To simplify this example code, the vector type that should be used (`Vec{N,T}`

) is passed in explicitly as additional type argument. This routine is e.g. called as `vadd!(xs, ys, Vec{8,Float64})`

.
Note that this code is not expected to outperform the standard scalar way of
doing this operation since the Julia optimizer will easily rewrite that to use
SIMD under the hood. It is merely shown as an illustration of how to load and
store data into `Vector`

s using SIMD.jl

SIMD vectors are similar to small fixed-size arrays of "simple" types. These element types are supported:

`Bool Int{8,16,32,64,128} UInt{8,16,32,64,128} Float{16,32,64}`

The SIMD package provides the usual arithmetic and logical operations for SIMD vectors:

`+ - * / % ^ ! ~ & | $ << >> >>> == != < <= > >=`

`abs cbrt ceil copysign cos div exp exp10 exp2 flipsign floor fma inv isfinite isinf isnan issubnormal log log10 log2 muladd rem round sign signbit sin sqrt trunc vifelse`

(Currently missing: `exponent ldexp significand`

, many trigonometric functions)

These operators and functions are always applied element-wise, i.e. they are applied to each element in parallel, yielding again a SIMD vector as result. This means that e.g. multiplying two vectors yields a vector, and comparing two vectors yields a vector of booleans. This behaviour might seem strange and slightly unusual, but corresponds to the machine instructions provided by the hardware. It is also what is usually needed to vectorize loops.

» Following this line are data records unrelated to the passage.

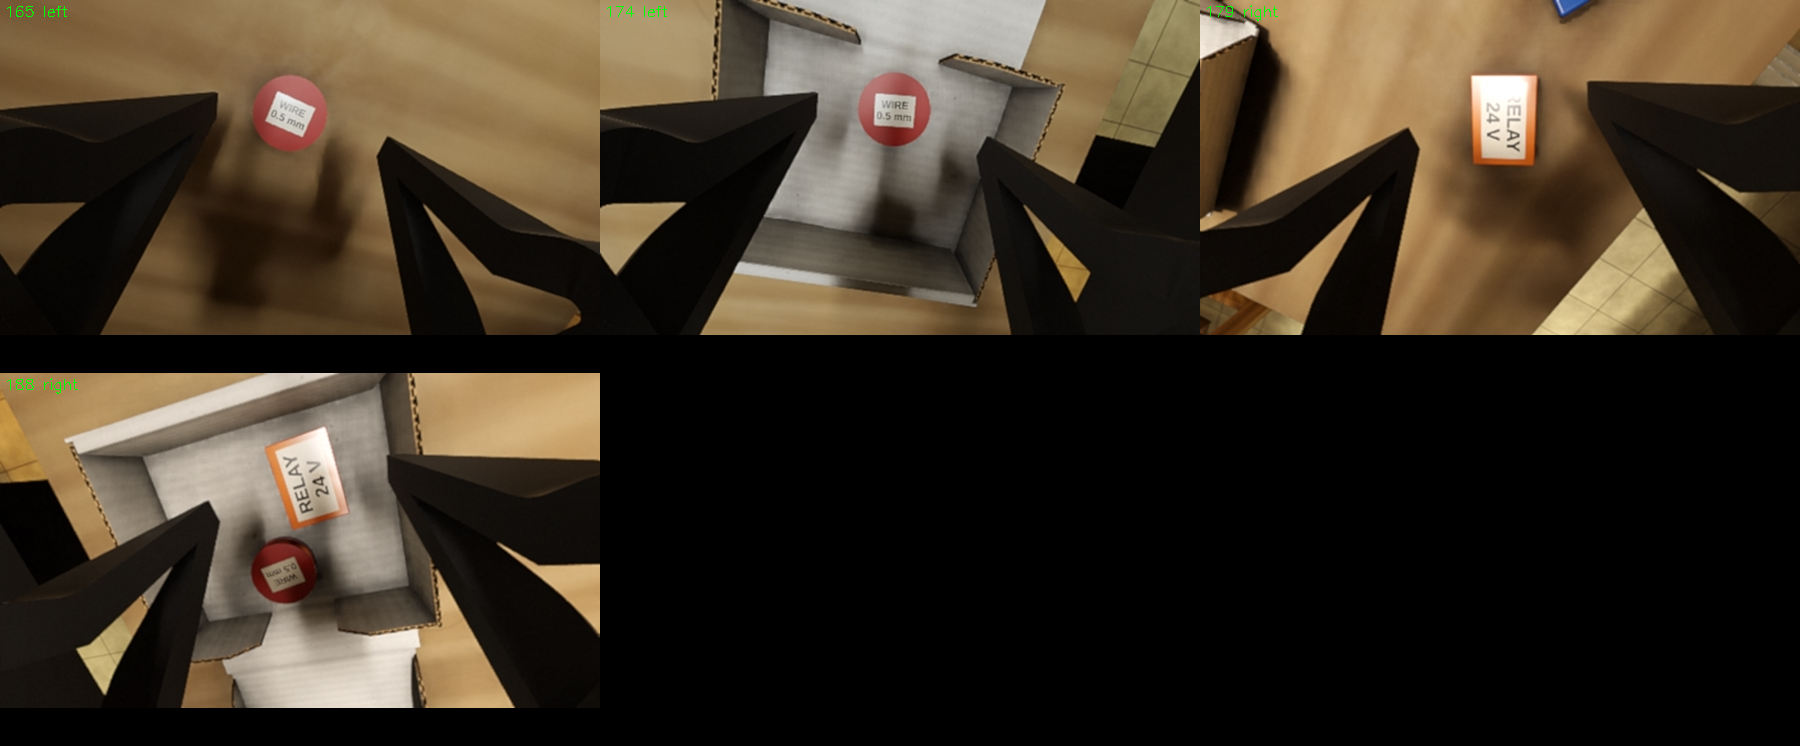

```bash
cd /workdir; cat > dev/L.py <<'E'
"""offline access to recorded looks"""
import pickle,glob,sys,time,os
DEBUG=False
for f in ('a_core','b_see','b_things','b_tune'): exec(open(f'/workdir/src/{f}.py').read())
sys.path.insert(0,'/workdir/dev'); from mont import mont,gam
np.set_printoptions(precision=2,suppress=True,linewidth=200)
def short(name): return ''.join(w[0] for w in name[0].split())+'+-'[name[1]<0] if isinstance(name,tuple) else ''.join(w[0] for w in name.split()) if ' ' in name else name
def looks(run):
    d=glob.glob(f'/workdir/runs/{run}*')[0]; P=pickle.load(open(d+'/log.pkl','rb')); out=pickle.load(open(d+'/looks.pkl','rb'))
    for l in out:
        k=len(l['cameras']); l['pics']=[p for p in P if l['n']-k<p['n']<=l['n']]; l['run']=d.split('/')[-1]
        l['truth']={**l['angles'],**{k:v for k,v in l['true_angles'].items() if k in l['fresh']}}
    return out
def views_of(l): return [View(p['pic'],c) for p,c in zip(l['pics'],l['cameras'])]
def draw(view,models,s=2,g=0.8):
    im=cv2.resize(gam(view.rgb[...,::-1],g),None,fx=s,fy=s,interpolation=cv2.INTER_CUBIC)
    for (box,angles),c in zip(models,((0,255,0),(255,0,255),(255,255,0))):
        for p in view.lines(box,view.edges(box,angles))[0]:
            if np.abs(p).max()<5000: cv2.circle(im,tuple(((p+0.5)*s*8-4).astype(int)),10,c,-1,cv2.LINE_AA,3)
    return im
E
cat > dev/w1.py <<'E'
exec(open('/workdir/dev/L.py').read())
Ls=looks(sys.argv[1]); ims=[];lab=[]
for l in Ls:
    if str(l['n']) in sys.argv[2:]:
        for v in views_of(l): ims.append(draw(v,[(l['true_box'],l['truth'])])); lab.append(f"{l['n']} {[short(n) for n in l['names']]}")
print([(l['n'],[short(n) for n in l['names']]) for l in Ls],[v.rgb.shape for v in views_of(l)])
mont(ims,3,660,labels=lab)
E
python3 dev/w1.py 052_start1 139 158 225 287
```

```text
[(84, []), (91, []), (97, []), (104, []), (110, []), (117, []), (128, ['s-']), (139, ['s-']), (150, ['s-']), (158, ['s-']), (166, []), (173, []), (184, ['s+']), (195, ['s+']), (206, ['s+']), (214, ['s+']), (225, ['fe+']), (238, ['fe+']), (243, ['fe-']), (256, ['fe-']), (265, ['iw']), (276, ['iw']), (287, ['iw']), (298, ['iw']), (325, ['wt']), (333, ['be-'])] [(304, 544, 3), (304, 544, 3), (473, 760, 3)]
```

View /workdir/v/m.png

The SIMD package also provides conversion operators from scalars and tuples to SIMD vectors and from SIMD vectors to tuples. Additionally, there are `getindex`

and `setindex`

functions to access individual vector elements. SIMD vectors are immutable (like tuples), and `setindex`

(note there is no exclamation mark at the end of the name) thus returns the modified vector.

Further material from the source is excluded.